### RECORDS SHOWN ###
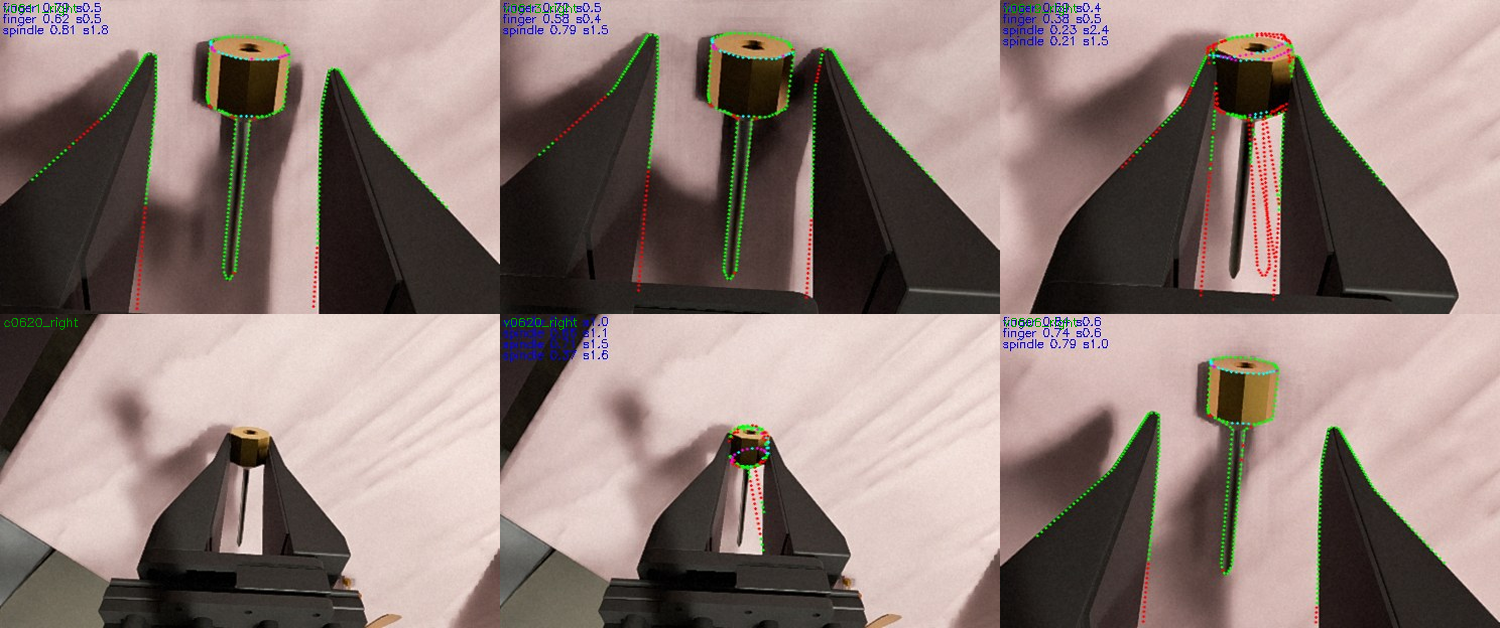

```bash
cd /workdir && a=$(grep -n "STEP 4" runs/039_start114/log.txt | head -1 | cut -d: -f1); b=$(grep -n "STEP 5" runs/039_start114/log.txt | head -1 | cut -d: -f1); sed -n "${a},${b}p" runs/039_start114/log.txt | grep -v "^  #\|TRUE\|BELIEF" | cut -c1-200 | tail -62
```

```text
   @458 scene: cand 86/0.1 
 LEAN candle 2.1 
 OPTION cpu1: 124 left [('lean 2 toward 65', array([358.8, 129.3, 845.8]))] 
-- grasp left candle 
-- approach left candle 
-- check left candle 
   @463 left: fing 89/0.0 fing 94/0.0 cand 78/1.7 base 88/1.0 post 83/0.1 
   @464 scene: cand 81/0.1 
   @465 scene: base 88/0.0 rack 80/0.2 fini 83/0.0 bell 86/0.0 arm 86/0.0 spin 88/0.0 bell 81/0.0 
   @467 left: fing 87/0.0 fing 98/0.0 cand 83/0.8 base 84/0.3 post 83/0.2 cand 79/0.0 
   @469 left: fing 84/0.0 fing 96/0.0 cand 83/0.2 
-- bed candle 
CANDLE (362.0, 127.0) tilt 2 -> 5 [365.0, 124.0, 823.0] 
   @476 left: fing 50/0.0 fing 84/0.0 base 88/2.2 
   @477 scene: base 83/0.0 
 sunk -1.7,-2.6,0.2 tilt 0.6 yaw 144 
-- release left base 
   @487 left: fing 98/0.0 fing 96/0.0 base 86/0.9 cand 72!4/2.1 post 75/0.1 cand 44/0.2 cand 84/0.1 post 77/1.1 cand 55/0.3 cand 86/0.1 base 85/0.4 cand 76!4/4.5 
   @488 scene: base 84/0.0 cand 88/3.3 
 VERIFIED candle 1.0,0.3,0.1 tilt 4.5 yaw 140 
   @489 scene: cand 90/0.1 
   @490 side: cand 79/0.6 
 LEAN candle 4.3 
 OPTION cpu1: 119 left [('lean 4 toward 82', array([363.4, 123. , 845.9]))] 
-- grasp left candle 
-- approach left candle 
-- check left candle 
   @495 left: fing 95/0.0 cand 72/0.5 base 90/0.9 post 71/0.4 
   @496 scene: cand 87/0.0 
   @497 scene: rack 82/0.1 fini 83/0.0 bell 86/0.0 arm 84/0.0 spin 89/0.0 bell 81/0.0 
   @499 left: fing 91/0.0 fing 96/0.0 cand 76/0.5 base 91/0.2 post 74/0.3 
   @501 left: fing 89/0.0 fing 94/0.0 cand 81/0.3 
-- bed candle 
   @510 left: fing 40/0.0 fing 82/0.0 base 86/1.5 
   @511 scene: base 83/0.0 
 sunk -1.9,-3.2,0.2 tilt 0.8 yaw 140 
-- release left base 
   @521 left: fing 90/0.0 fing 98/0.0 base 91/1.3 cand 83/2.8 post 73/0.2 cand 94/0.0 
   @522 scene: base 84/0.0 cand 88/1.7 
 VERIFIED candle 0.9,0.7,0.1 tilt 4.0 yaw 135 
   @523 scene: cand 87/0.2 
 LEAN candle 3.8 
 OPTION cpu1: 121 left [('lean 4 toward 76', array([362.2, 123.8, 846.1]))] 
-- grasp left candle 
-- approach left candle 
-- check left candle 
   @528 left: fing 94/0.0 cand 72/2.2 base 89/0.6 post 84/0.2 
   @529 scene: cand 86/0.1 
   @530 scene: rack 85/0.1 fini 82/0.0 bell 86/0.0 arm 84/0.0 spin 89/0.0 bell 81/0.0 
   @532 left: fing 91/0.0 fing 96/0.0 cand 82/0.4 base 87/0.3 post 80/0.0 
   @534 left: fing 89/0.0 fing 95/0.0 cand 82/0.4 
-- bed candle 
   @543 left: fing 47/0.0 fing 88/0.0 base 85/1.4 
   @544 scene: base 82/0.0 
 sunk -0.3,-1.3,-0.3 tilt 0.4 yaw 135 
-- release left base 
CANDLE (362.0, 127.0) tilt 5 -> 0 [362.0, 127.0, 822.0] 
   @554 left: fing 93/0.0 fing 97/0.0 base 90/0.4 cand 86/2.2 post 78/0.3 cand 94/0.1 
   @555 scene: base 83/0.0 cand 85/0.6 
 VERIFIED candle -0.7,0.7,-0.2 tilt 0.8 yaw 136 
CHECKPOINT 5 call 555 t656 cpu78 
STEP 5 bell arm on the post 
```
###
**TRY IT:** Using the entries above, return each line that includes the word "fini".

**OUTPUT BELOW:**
   @465 scene: base 88/0.0 rack 80/0.2 fini 83/0.0 bell 86/0.0 arm 86/0.0 spin 88/0.0 bell 81/0.0 
   @497 scene: rack 82/0.1 fini 83/0.0 bell 86/0.0 arm 84/0.0 spin 89/0.0 bell 81/0.0 
   @530 scene: rack 85/0.1 fini 82/0.0 bell 86/0.0 arm 84/0.0 spin 89/0.0 bell 81/0.0 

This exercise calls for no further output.